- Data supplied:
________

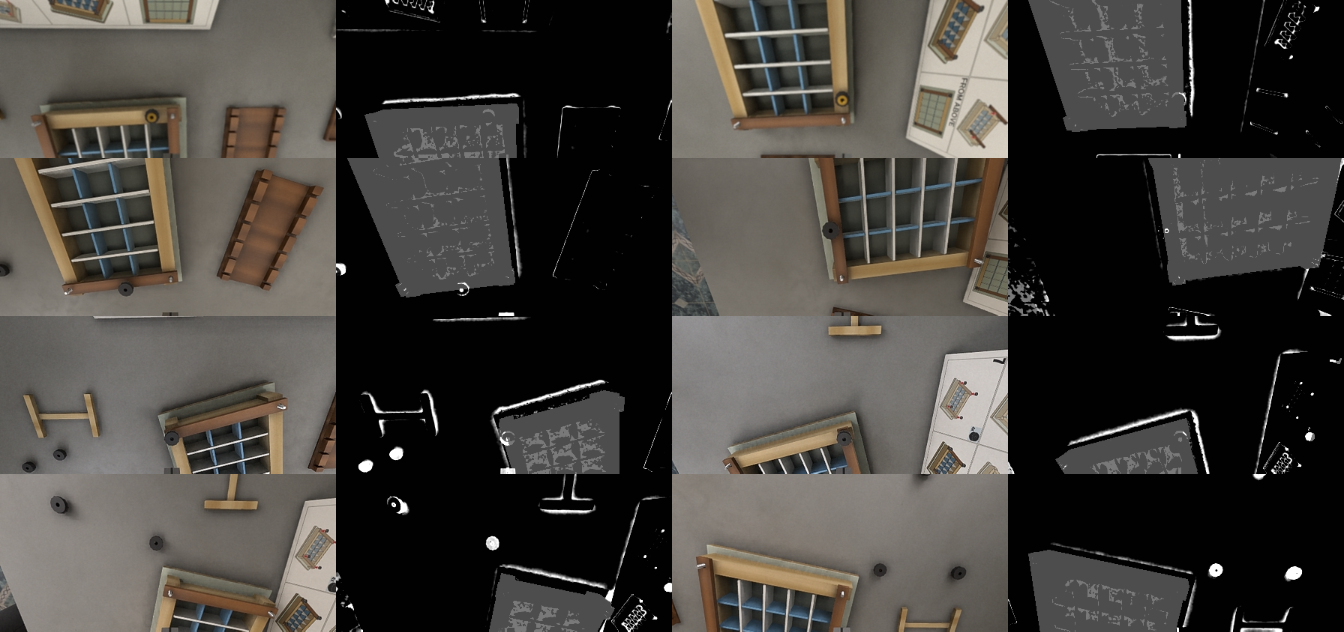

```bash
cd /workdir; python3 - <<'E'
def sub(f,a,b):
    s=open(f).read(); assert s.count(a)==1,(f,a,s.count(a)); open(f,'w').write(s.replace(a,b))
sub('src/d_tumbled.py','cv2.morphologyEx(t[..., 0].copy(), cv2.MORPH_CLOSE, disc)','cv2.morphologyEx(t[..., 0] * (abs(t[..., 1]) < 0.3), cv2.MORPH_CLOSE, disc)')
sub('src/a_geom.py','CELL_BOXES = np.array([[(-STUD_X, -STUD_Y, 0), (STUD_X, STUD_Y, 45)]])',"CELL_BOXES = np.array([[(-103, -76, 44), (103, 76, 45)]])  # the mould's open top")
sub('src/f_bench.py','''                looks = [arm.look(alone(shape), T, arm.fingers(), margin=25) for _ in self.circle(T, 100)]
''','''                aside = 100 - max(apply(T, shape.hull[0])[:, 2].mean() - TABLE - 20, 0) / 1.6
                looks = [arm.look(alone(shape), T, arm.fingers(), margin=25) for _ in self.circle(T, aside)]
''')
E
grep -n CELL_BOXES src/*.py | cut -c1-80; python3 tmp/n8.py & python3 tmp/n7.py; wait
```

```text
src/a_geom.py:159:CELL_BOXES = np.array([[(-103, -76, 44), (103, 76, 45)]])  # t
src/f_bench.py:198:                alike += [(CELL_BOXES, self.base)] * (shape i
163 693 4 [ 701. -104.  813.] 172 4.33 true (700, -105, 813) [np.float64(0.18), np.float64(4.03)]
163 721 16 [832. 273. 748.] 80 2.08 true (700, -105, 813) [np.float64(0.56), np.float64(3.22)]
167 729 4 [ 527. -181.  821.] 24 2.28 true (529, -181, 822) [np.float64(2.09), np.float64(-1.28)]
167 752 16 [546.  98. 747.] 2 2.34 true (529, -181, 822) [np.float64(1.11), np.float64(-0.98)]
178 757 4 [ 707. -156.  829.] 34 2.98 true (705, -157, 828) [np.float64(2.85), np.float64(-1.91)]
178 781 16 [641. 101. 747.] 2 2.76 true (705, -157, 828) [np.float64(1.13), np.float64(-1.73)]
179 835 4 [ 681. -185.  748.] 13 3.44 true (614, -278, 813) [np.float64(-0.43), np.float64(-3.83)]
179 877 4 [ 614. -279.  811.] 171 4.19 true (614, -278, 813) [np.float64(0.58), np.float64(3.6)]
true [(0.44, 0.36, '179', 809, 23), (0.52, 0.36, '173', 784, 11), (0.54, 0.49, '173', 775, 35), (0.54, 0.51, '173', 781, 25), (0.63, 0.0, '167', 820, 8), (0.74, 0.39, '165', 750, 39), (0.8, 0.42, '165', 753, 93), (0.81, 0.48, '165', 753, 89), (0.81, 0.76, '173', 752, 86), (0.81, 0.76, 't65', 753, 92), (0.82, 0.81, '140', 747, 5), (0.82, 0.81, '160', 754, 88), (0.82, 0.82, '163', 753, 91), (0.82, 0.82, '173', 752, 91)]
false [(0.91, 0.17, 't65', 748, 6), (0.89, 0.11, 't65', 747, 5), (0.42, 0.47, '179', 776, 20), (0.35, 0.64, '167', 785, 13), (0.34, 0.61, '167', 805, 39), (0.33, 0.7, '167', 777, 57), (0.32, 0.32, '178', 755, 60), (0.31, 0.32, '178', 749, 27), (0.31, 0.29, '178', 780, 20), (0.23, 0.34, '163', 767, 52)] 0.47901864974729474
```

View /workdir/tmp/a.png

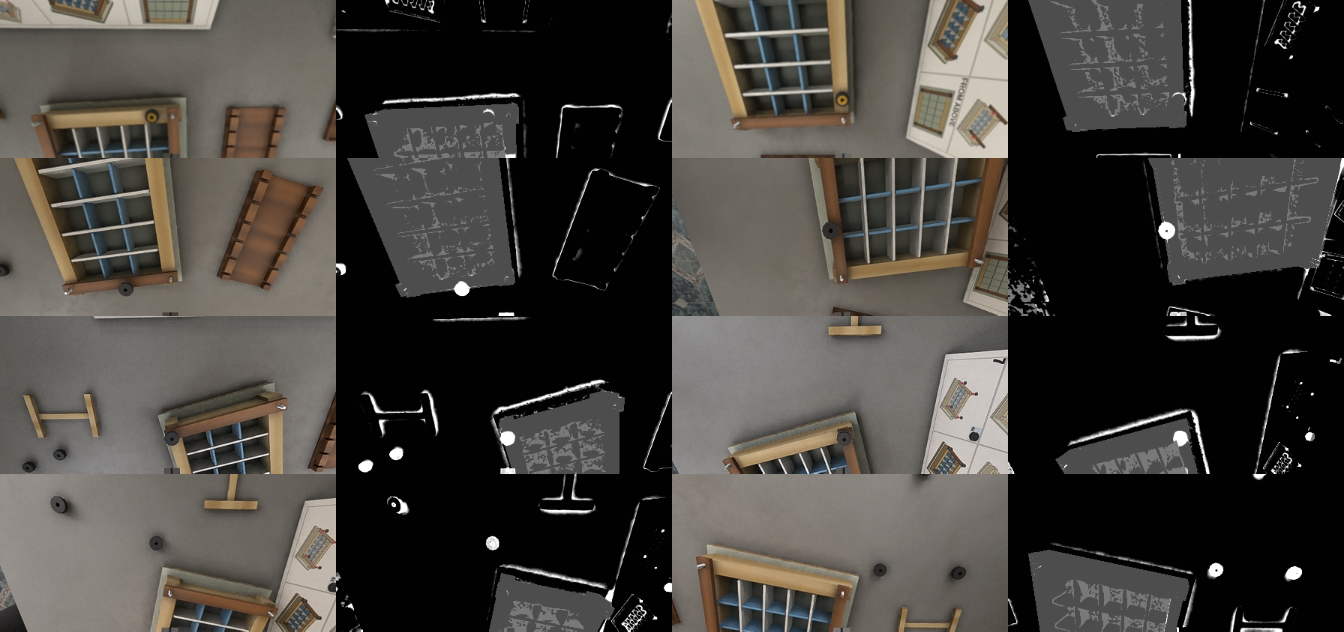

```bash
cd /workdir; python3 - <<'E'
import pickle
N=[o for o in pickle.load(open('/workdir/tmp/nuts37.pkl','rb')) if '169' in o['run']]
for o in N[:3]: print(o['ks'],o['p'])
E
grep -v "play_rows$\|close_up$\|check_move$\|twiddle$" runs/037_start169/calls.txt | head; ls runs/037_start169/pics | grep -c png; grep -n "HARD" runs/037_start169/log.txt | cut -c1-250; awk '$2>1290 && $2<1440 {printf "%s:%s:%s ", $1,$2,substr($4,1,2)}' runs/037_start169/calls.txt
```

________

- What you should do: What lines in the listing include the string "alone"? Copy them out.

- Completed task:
sub('src/f_bench.py','''                looks = [arm.look(alone(shape), T, arm.fingers(), margin=25) for _ in self.circle(T, 100)]
                looks = [arm.look(alone(shape), T, arm.fingers(), margin=25) for _ in self.circle(T, aside)]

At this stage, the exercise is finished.